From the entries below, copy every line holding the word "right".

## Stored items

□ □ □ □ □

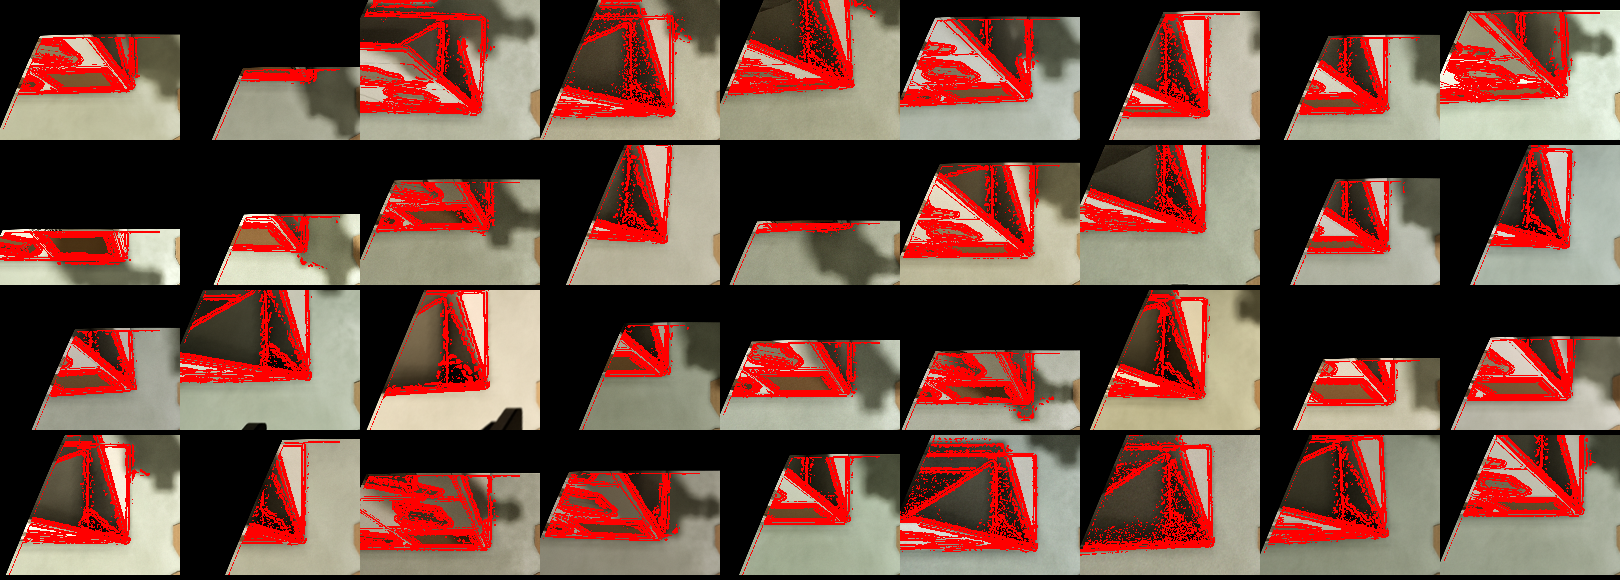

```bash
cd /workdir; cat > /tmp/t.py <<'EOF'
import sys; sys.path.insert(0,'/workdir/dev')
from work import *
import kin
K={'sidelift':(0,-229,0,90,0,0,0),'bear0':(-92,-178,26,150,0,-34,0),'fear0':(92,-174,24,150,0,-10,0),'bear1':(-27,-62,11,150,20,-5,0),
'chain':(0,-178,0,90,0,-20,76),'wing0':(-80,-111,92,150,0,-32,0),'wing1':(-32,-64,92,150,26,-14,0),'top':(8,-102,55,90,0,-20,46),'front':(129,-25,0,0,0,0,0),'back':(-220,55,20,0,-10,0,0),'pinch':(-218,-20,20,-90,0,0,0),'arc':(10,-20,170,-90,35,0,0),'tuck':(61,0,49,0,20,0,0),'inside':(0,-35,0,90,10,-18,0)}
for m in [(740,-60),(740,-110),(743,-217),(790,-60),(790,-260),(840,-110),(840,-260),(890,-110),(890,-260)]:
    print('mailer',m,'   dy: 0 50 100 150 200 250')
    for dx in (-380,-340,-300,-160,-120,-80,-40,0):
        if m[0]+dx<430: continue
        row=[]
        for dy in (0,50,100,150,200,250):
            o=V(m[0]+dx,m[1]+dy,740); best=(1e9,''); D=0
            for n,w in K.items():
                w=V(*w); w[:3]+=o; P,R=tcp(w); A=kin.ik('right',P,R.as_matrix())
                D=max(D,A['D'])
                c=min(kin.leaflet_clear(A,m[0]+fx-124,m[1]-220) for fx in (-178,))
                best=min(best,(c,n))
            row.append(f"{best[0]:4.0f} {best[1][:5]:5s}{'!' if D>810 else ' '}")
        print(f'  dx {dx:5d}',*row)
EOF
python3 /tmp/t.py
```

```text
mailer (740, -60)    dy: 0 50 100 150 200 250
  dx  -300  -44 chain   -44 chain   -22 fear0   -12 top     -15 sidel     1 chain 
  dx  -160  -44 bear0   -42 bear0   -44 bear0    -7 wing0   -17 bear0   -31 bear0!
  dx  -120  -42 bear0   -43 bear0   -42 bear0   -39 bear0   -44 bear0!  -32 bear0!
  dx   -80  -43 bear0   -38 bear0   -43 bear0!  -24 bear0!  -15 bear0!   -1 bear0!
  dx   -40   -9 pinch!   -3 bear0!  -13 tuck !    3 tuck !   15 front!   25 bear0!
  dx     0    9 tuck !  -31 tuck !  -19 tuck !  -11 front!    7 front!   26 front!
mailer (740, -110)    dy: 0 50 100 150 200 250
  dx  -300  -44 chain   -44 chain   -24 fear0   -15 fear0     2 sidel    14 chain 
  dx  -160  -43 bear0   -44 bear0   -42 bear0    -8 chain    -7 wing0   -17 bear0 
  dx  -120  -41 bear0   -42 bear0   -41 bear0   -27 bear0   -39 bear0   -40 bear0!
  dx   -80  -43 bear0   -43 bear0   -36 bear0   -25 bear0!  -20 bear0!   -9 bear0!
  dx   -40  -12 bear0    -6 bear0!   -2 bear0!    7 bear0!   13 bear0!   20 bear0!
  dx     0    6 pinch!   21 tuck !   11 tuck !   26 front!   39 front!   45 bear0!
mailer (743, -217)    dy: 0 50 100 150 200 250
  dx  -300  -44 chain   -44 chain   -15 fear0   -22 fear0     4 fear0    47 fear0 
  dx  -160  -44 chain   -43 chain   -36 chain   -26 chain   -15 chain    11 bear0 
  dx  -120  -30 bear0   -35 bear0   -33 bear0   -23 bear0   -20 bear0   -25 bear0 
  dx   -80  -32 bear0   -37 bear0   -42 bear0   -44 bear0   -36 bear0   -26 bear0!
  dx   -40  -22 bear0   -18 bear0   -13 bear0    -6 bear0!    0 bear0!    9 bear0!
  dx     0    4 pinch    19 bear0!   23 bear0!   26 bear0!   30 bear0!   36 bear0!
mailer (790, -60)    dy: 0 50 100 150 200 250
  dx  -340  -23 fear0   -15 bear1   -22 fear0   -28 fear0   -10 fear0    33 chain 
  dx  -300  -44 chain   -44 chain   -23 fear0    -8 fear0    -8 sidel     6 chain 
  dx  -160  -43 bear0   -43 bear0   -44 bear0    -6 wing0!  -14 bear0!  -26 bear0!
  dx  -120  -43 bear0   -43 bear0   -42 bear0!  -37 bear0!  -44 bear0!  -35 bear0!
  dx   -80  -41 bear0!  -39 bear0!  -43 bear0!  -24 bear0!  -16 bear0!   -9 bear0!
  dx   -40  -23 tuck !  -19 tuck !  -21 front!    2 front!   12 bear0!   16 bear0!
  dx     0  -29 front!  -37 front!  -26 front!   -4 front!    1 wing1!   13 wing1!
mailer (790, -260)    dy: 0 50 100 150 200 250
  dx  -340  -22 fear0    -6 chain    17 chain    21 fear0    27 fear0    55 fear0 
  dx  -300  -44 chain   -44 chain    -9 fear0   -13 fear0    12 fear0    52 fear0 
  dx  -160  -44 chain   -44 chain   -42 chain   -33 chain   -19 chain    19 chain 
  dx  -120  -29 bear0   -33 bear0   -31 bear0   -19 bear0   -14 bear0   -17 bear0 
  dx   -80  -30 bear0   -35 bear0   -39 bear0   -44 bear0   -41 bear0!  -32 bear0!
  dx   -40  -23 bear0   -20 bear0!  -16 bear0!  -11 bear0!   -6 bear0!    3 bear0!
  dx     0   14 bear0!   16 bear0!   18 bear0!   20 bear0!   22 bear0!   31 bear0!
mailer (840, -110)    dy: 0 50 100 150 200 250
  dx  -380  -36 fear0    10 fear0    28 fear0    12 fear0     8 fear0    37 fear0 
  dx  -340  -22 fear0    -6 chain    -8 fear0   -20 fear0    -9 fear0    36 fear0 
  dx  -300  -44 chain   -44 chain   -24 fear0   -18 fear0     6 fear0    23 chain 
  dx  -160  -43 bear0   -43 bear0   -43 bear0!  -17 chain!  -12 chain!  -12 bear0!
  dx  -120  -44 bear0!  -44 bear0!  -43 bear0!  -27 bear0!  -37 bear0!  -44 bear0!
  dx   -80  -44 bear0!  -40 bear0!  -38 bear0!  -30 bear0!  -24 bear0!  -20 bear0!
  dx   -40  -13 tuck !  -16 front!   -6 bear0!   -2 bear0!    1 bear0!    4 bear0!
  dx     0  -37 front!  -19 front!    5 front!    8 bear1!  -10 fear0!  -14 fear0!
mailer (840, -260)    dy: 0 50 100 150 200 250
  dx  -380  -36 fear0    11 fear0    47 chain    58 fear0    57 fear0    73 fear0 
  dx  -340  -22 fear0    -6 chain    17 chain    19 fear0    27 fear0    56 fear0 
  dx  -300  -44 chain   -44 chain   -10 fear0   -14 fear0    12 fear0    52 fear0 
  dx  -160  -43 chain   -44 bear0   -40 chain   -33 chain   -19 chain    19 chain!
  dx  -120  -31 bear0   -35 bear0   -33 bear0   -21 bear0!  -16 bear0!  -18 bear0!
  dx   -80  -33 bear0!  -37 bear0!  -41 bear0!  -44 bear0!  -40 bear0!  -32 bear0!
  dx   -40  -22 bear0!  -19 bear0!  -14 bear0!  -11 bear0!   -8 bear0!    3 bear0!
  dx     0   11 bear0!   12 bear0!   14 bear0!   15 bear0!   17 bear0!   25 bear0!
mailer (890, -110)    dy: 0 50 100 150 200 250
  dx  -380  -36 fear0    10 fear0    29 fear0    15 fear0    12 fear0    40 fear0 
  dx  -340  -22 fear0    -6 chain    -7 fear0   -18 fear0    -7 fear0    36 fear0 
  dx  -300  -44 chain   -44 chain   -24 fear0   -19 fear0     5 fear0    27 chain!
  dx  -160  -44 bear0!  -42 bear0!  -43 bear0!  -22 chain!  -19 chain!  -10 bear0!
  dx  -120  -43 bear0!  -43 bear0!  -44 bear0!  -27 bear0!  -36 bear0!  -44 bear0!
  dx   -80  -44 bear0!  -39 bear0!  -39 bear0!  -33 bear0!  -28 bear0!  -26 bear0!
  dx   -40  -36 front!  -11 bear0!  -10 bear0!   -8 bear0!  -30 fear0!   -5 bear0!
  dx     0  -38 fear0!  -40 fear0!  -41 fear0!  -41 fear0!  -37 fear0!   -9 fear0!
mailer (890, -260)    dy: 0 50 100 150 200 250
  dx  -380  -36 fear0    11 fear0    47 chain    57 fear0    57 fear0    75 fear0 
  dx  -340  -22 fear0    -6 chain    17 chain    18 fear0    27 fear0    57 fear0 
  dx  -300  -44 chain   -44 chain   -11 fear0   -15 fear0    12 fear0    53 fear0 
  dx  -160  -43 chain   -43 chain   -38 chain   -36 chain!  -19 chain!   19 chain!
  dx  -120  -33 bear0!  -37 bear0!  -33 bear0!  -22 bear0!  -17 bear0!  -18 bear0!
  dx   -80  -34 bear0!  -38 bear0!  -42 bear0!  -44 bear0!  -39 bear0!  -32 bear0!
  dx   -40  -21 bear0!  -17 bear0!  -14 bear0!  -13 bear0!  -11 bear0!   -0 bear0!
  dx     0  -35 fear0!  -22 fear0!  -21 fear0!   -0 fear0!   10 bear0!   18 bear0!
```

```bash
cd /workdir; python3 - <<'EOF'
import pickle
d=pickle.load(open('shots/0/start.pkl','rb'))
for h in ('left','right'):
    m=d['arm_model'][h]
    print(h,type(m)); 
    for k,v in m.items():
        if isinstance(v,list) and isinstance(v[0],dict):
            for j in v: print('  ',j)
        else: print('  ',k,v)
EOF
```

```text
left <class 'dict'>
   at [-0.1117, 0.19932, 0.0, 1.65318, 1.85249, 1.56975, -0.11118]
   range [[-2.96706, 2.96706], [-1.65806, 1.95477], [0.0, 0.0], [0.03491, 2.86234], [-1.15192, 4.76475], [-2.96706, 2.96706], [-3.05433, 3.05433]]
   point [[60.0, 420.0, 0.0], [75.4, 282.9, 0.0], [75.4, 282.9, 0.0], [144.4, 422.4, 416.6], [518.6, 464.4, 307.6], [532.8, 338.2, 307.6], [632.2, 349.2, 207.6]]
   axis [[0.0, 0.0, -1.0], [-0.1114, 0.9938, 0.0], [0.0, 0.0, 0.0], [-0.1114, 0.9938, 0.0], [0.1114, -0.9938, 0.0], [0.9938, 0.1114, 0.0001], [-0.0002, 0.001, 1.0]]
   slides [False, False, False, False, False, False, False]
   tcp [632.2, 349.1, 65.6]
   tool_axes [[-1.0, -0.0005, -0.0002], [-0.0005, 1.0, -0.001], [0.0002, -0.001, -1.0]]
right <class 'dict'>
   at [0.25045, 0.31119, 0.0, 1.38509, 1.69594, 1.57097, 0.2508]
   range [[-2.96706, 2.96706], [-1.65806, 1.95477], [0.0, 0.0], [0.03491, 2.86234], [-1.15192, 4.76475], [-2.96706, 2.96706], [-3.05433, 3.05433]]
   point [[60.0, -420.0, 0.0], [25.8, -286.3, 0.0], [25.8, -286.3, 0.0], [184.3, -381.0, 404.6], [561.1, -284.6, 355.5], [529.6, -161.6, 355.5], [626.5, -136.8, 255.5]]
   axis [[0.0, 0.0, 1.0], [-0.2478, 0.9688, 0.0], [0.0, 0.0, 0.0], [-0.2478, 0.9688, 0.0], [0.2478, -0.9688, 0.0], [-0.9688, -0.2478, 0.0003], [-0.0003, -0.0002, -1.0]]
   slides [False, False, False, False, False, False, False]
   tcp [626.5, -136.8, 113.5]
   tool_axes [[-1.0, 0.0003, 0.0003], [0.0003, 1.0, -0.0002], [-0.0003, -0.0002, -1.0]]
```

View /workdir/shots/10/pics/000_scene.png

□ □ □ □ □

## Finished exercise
                w=V(*w); w[:3]+=o; P,R=tcp(w); A=kin.ik('right',P,R.as_matrix())
for h in ('left','right'):
right <class 'dict'>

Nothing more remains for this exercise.